Wow: This Guy’s Milquetoast Tweets Ended The ‘Games Cause Violence’ Debate

Local man Sack Swinders has reason to celebrate tonight, as his unbelievably pedestrian tweets about gun violence in games have not only definitively ended all debates about the potential harmful effects of gaming, but have also led to sweeping gun control reforms across America.

Swinders, who took to Twitter on Sunday morning to tweet ‘it’s bullshit when people say violence in games makes people violent….I’ve played a lot of Mario, but I’ve never jumped on a turtle?,’ effectively and accidentally brought a close to the long-running debate – finally and definitively proving that there is no link between games and violence, and that the military-entertainment complex is blameless in American gun fetishisation.

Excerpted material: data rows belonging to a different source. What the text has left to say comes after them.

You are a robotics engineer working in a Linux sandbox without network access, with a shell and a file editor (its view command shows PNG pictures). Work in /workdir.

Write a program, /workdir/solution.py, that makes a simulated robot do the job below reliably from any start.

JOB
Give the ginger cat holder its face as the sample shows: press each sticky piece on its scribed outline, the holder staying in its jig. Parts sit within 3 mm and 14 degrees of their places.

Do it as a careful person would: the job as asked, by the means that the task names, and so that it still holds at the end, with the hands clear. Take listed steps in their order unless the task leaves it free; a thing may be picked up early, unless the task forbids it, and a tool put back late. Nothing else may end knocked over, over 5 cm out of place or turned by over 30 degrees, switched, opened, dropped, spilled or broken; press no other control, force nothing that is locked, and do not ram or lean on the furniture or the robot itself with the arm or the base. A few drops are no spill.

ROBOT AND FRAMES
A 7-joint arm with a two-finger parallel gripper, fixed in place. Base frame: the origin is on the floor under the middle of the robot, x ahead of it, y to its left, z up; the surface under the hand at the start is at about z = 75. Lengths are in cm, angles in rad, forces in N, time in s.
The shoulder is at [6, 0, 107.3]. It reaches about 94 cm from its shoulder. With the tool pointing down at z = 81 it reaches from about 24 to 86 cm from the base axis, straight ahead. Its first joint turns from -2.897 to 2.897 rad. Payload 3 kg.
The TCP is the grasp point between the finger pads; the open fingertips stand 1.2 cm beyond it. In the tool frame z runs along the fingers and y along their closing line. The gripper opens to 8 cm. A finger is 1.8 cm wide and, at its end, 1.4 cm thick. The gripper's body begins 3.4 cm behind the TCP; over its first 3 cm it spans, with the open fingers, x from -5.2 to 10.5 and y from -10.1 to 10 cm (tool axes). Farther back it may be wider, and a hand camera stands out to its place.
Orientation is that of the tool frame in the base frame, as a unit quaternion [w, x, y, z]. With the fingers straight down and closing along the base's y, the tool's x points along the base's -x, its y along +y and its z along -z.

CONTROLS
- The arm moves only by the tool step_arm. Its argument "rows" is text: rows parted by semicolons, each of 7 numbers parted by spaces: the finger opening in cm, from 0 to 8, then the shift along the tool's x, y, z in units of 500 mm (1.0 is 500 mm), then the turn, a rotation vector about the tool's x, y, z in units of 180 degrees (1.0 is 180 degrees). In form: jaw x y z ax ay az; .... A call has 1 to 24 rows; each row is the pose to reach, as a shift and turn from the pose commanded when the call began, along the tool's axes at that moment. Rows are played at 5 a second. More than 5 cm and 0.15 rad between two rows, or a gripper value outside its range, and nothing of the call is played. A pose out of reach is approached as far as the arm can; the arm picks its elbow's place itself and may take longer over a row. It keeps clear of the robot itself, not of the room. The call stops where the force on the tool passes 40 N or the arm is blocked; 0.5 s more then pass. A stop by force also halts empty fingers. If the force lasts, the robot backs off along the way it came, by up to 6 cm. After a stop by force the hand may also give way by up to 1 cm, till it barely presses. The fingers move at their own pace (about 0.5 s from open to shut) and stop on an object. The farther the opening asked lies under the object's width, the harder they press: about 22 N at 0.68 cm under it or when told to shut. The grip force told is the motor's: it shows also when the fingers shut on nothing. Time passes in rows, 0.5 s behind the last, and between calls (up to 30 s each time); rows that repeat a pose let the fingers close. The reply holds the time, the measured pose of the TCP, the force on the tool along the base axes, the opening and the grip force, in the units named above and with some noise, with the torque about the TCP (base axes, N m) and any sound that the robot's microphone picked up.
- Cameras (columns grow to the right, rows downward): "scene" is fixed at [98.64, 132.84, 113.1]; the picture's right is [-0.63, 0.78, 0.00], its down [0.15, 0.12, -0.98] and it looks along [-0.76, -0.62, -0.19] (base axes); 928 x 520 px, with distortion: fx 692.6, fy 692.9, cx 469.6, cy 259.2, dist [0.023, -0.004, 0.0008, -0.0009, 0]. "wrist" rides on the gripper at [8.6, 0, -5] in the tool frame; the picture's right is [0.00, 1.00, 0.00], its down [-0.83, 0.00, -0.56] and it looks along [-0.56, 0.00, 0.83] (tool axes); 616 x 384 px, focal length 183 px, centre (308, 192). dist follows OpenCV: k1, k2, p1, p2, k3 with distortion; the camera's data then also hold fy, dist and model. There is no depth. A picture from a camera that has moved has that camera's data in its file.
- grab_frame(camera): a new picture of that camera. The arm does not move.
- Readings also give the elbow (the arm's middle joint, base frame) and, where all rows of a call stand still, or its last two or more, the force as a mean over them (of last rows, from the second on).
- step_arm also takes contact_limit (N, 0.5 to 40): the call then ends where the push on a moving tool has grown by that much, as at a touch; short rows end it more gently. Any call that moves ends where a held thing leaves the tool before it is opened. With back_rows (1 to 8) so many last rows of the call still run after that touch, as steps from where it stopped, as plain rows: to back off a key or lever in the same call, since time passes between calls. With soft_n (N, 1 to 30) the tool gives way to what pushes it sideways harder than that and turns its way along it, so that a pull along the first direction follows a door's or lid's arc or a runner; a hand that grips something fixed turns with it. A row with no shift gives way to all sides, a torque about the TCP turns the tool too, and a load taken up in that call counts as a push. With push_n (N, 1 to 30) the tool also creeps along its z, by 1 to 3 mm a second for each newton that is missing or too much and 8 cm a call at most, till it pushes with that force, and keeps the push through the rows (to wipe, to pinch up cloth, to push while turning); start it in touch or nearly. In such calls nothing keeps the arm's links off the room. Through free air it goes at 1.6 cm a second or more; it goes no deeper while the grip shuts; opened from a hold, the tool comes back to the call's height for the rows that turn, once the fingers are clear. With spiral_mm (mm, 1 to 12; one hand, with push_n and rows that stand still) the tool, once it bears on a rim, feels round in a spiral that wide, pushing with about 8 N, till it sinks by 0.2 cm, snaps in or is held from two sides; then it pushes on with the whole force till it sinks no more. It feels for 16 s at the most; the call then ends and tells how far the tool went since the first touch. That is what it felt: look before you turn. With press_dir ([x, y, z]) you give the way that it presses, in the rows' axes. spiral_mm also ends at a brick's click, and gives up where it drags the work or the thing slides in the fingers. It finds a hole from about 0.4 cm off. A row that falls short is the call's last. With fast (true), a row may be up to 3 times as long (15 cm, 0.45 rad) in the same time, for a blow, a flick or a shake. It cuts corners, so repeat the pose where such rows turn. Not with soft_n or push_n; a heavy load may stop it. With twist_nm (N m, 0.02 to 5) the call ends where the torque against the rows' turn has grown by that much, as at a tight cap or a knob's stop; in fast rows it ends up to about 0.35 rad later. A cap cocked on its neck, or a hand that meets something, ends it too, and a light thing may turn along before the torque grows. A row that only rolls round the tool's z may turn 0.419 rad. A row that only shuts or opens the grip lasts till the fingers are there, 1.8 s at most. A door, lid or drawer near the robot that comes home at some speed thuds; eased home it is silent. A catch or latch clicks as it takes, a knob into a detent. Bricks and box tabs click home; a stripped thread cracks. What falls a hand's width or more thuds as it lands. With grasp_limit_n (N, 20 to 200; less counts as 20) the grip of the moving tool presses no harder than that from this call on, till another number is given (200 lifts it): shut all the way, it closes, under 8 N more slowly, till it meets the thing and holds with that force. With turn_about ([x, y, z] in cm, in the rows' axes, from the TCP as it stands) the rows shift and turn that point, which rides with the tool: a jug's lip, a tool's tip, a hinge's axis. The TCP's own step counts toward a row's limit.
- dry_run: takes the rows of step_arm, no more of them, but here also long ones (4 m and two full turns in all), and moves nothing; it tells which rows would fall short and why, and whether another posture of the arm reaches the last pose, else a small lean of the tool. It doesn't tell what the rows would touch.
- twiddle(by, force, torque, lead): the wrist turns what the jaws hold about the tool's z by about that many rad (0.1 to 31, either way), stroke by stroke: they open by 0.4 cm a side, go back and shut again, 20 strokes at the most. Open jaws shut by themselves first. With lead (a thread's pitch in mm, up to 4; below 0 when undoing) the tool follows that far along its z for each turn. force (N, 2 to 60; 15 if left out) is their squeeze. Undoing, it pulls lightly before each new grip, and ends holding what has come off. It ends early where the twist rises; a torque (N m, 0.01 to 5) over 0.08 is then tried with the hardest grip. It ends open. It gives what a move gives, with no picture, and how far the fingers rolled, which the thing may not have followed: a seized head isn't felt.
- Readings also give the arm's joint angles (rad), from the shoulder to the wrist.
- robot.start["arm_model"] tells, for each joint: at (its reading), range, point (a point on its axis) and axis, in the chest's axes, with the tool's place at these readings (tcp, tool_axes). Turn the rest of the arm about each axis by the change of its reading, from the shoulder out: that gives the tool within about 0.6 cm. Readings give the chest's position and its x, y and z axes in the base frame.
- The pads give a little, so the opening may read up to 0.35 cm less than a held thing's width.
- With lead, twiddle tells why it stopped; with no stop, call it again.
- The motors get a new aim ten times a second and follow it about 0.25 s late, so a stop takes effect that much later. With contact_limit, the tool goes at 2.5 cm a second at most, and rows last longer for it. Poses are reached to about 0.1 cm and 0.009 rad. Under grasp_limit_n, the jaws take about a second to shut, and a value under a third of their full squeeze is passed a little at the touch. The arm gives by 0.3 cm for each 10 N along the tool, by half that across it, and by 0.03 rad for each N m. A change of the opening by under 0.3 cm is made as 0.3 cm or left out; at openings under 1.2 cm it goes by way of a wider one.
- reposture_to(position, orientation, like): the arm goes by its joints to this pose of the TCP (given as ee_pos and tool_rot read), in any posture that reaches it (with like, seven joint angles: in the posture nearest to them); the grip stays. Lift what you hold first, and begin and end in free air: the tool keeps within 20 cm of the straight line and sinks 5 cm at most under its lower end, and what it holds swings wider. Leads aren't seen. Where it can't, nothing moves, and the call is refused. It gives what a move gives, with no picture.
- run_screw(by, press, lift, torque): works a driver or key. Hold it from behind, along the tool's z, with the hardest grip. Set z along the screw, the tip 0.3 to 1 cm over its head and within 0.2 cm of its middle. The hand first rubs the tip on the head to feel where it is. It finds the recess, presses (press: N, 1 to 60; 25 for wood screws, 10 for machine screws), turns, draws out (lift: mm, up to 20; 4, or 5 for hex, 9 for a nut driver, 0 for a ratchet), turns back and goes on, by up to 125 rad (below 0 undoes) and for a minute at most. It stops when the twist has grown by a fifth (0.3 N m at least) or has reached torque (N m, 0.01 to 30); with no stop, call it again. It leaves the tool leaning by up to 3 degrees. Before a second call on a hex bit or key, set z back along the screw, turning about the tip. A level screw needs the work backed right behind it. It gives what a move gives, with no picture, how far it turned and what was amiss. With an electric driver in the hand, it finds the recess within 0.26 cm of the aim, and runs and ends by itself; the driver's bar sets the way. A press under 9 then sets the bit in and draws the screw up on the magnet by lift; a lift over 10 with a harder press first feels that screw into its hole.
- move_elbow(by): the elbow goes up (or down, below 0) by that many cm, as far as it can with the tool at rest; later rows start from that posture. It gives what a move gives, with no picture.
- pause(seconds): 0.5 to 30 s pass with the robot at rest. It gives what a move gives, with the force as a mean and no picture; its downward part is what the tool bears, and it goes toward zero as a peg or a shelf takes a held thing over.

“I knew exactly what I was doing,” Swinders told Point & Clickbait, admiring the tweet’s seven retweets. “I knew that this would be the one. Within an hour, even Fox News was calling for a ban on semiautomatic weapons – but NOT in games.”

Due to popular demand, Swinders followed his tweet up with a further denouement that was equal parts bland and devastating: “hmmm, another school shooting….and once again we’re going to blame games. The real bad guy? Guns.” Within six minutes of the tweet being sent – enough time for the first of an eventual three retweets to roll in – new laws had been passed, demanding the dismantling of all privately-owned guns within the country. Simultaneously and unrelatedly, two new Call of Duty games were announced.

To Swinders, this is all simply common sense. “The thing the politicians were failing to realise was that games were not at fault here,” he said, earnestly. “They blamed games in entirely good faith, because that’s what they honestly believed – that the shooters were gamers. But I knew better, and once I made it clear, quite logically I might add, that games weren’t at fault, everyone immediately moved onto gun reform.”

Swinders, who screenshotted both tweets and uploaded them to Facebook – which ultimately kicked off a system whereby bullets could be traded in for new copies of the freshly-announced Call of Duty: Respect the Troops, despite garnering no likes from his 863 friends – is simply glad to have definitively proven that games are, in fact, good.

“That’s really all I cared about. I love games, because I think they’re fun, sometimes,” he noted as he absent-mindedly pre-ordered a copy of Call of Duty: Respect the Troops “Nothing is more important than that.”

“In truth, though, I actually jump on turtles all the time,” he admitted. “I jumped on three just this morning. I hate them. Fuck turtles.”